The millimeter wave radar sensor adopts a linear frequency modulation triangular wave system and is used for realizing the remote measurement from the barrier to the unmanned aerial vehicle; the millimeter wave radar sensor includes: an antenna module for forming transmitting and receiving beams required for radar detection; transmitting signals to the space region in each direction, and receiving the scattering echo signals of the obstacles in the space region; the radio frequency front-end module is used for realizing the transmission and receiving processing of signals according to the application scene and the functional requirements of the obstacle avoidance millimeter wave radar of the unmanned aerial vehicle; and the baseband processing module is used for controlling the emission modulation waveform, signal acquisition and signal processing work, analyzing the relative distance, the relative speed and the azimuth angle of the front target obstacle and sending the analyzed result to the main controller, so that the data acquisition and transmission work of the millimeter wave radar sensor on the target obstacle is completed. And the millimeter wave radar sensor is used for ranging within the range of 1-50 m.

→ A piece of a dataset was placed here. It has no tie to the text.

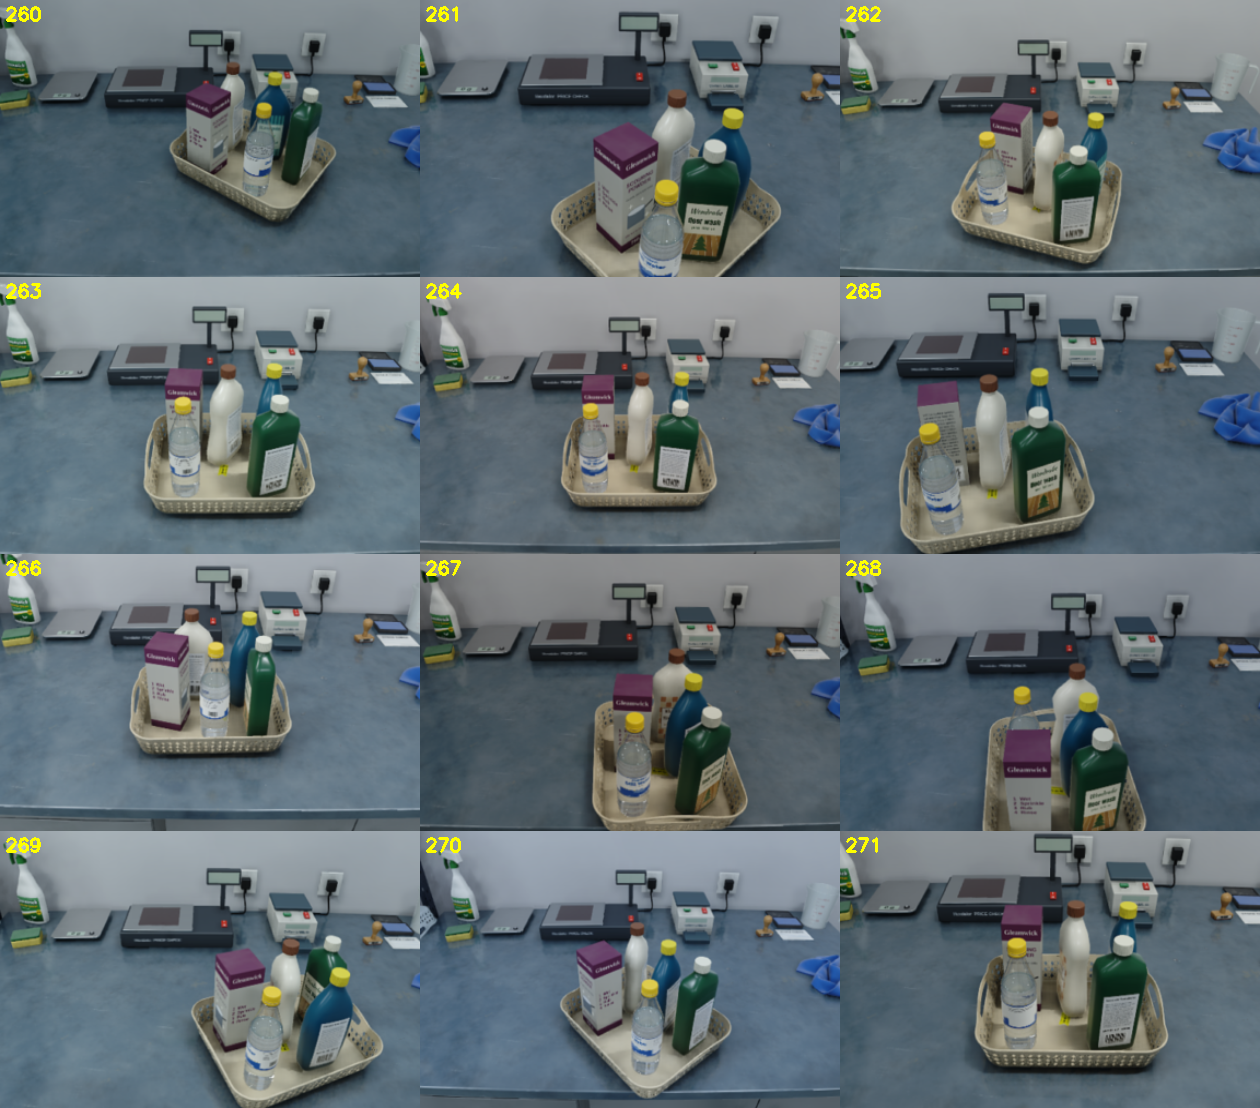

The ultrasonic radar sensor is used for realizing the close range measurement from the obstacle to the unmanned aerial vehicle, and the ultrasonic radar sensor is used for ranging within the range of 0-10 meters;
a binocular vision sensor measuring the size and shape of the obstacle;
the main controller is used for controlling the unmanned aerial vehicle to complete obstacle avoidance action by analyzing the data obtained by each sensor;
the main controller is respectively connected with the radar height sensor, the GPS/Beidou positioning sensor, the AHRS module, the millimeter wave radar sensor, the ultrasonic radar sensor and the binocular vision sensor.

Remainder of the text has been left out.